Изменить размер шрифта - +

Скоро можно будет не волноваться, что я потеряю усадьбу и окажусь в общежитии (если не в ночлежке). У меня уже и так не лучше, чем в ночлежке, пропади все пропадом! Я даже не знаю, с какой стороны взяться за этот чертов уют. Думаю, я бы обошелся без постельных радостей (обходился же, и подолгу), однако стать бездомным в собственной усадьбе, прямо скажем, невесело.

А Креветка, видать, не хочет мне помочь. Или не может.

 

45

 

У меня нет топора чтобы сварить из него кашу

Только щипцы

и пригоршня кривых скрепок

 

Жизнь все больше распадалась на две неравные части. Мы проводили Инес Лундмарк на досрочную пенсию, и ее детский отдел окончательно перешел под мое начало. Я с головой окунулась в работу: готовила неделю детского театра, организовала местных художников на то, чтобы они иллюстрировали с детьми сказки, и попыталась склонить местных политиков к более активной поддержке новых проектов в области культуры (в результате чего едва не оказалась в списках кандидатов от одной из партий). По-моему, я приобрела репутацию человека, не только полного замыслов, но и умеющего воплощать их. Меня посылали на семинары и ярмарки, и я чуть не добилась от наиболее влиятельного человека в муниципалитете выделения денег на фестиваль детских фильмов. Потом, впрочем, выяснилось, что высокого чиновника соблазнял не фестиваль.
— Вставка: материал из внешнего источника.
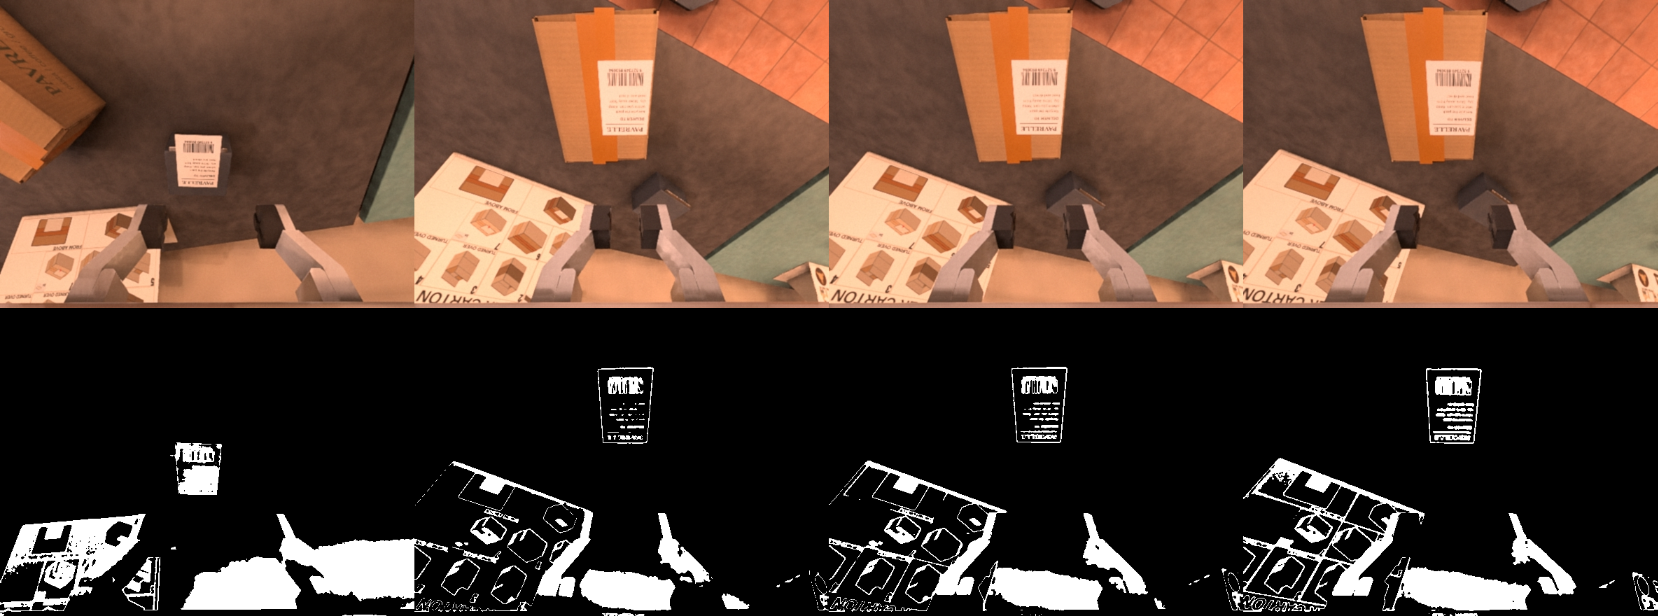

Он предложил мне съездить с ним на выходные в Польшу, где намечался кинофестиваль для детей, и секретарша начальника позвонила уточнить, действительно ли я согласна жить с ним в двойном номере. Тут у меня раскрылись глаза на его дружеские объятия и обращения типа «милочка» и «лапочка». Когда я предъявила ему претензии, он сначала отговорился тем, что хотел сэкономить муниципальные деньги, — мы, дескать, люди современные… Потом сказан, что секретарша неправильно его поняла и вообще никуда не годный работник и ее надо уволить по сокращению штатов. А потом наши дети остались без фестиваля.

Разумеется, я не могла принять против бонзы официальные меры, все равно бы не вышло ничего, кроме неприятностей секретарше. К таким господам чаще всего не подкопаешься, им обеспечено алиби. Впрочем, я не уверена, что он пытался лишь организовать себе небольшое приключение за казенный счет: случалось, он звонил мне по вечерам, сопел в трубку, плакался или нес околесицу. Я рассказала об этом Бенни, и он вызвался наклеить себе усы и под чужим именем устроиться на работу в муниципалитет. В кои-то веки мне удалось заинтересовать Бенни своими делами: думаю, он малость приревновал.

Самое страшное было не то, что этот муниципальный бонза положил на меня глаз, и даже не то, что задуманный мной фестиваль не состоялся. Я давно стараюсь, имея дело с мужчинами, не включать свое обаяние на полную катушку: непонятно почему многие из них падки на таких, как я. Сначала им кажется, что я очень хрупкая, а когда выясняется, что, возможно, они ошиблись, я становлюсь для них загадкой, которую непременно надо разгадать. Все это мы уже проходили.

Так вот, самое страшное было то, что в моей библиотеке работает жена этого бонзы. Она, понятно, ничего не знала — впрочем, что тут было знать? — и по-прежнему щебетала в комнате отдыха о том, что я слышу от нее много лет подряд:

— Теперь, когда дети выросли и уехали от нас, мы со Стеном наконец-то можем пожить в свое удовольствие! Если бы ему дали отпуск, мы бы отметили годовщину свадьбы вторым медовым месяцем на Мадейре!

Мы со Стеном то, мы со Стеном сё… А вечером Стен опять звонил мне и что-то гнусавил в трубку.

В обеденный перерыв в нашей комнате отдыха незримо присутствовало довольно много мужей. Больше всех жаловалась на своего Лилиан:

— …вернешься с работы, отстояв десять часов на ногах, а он как ни в чем не бывало читает вечернюю газету, развернув ее на кухонном столе поверх яичной скорлупы и оставшихся от завтрака грязных тарелок… и тут же спрашивает, что будет на ужин.